At the meeting of the full Brighton and Hove City Council last Thursday, there was a debate and vote on a notice of motion on Iraq. Unfortunately, the notice of motion makes no mention of a fundamentally related issue, the failed Middle East peace process and the urgent need to restart it and resolve the conflict between Israelis and Palestinians.

I am writing in my individual capacity to make my views clear on what is probably the most important foreign policy issue of domestic politics in two decades.

Tony Blair has spoken about the need for "a firm commitment to action and

a massive mobilisation of energy to get the peace process moving again". I fully agree. To date though, the Middle East policy of the Bush administration has been characterised by, on the one hand, a hard-nosed determination to "take out" the Iraqi dictator come what may and, on the other, spectacular failure to bring the Israelis and Palestinians to the negotiating table to reach a just peace.

A coherent policy on the Middle East has to walk on at least two legs, one to deal with the aggressive expansionist ambitions of the Iraqi dictator and the other to deal with the gaping wound of the Israeli-Palestinian conflict.

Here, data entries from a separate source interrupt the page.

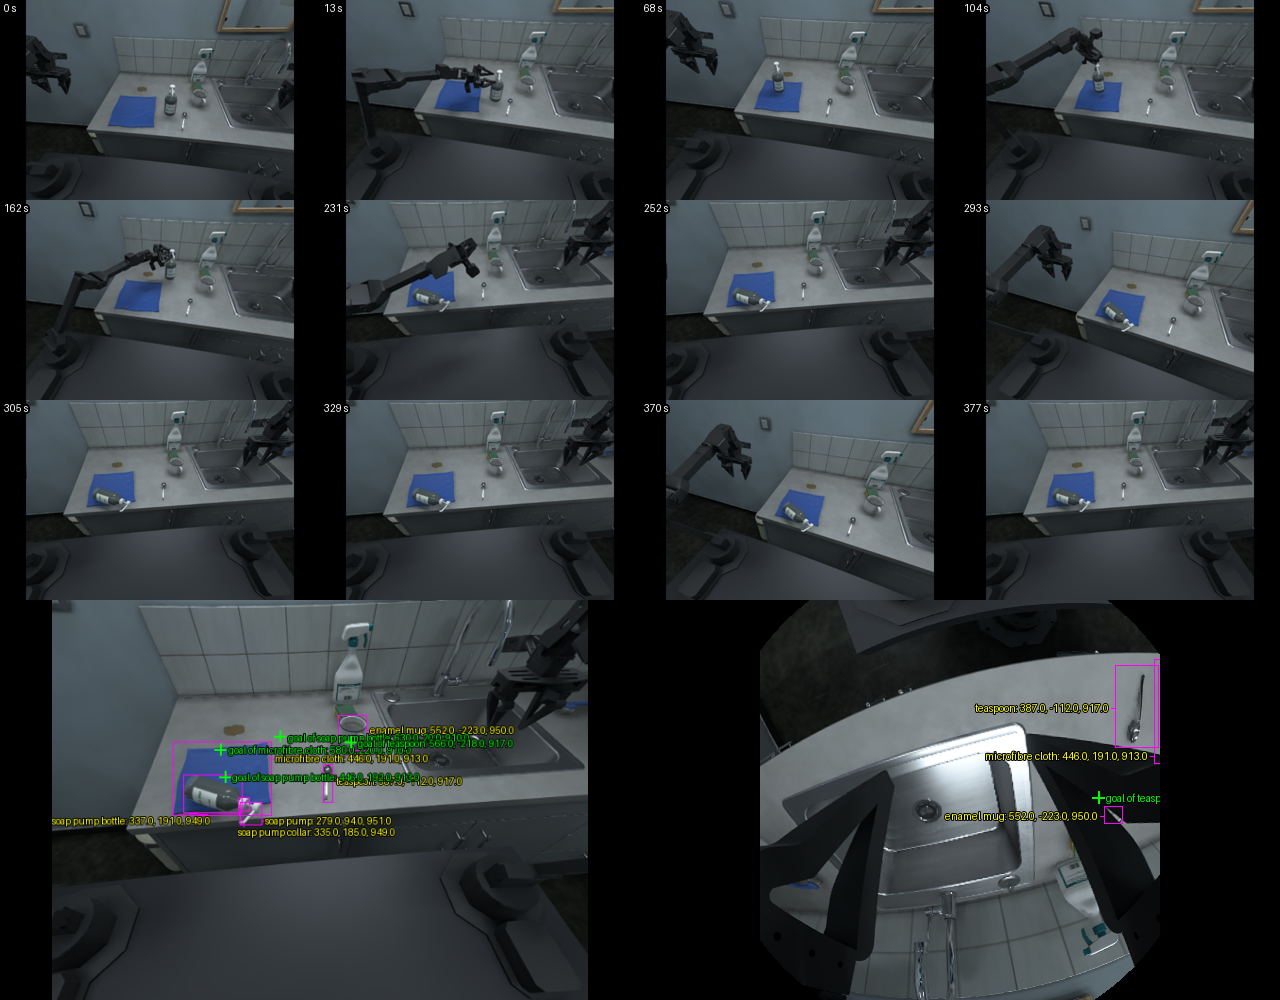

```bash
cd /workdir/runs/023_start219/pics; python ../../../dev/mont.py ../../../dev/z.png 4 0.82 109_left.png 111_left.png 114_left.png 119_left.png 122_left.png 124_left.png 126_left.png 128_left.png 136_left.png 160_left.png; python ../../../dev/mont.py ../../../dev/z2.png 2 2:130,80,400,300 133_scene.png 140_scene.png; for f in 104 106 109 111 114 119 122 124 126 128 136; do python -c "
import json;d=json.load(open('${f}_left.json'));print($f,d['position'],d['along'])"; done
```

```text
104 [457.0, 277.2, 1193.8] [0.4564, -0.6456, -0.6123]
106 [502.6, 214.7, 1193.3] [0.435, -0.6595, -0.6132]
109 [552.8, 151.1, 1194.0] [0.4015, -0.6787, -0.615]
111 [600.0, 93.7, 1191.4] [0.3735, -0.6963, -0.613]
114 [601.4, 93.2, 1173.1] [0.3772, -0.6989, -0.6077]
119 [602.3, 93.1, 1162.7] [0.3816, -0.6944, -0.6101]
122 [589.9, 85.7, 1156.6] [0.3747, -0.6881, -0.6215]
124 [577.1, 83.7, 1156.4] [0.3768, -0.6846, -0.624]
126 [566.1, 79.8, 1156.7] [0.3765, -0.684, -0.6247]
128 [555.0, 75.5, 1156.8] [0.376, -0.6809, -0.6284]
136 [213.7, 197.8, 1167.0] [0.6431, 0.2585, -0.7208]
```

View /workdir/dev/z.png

If the "special relationship" between the UK and the US means something on Iraq, it must also be made to mean something on the Israeli- Palestinian conflict. Yet the latter is the more difficult challenge.

The UK and the US worked closely on the Northern Ireland peace process and that relationship was productive because there was a readiness on the part of Britain to bring both conflicting parties into a process of negotiation and compromise. I do not see President Bush is ready to use the undoubted pressure the US has at its disposal to bring the Sharon government to the negotiating table.

Israel has been used to presenting itself as an island of Western democracy in a sea of Arab feudalism. But ever since the rise of Likud and Jewish fundamentalism, that image of the "warrior democracy" has been fading away. Israel is a state built on the dispossession of the Palestinian people. This, of course, is known nowhere better than in the Arab world.

Islamic fundamentalism also militates against a negotiated settlement but the main initiative and responsibility must rest with the most powerful: Israel and the US.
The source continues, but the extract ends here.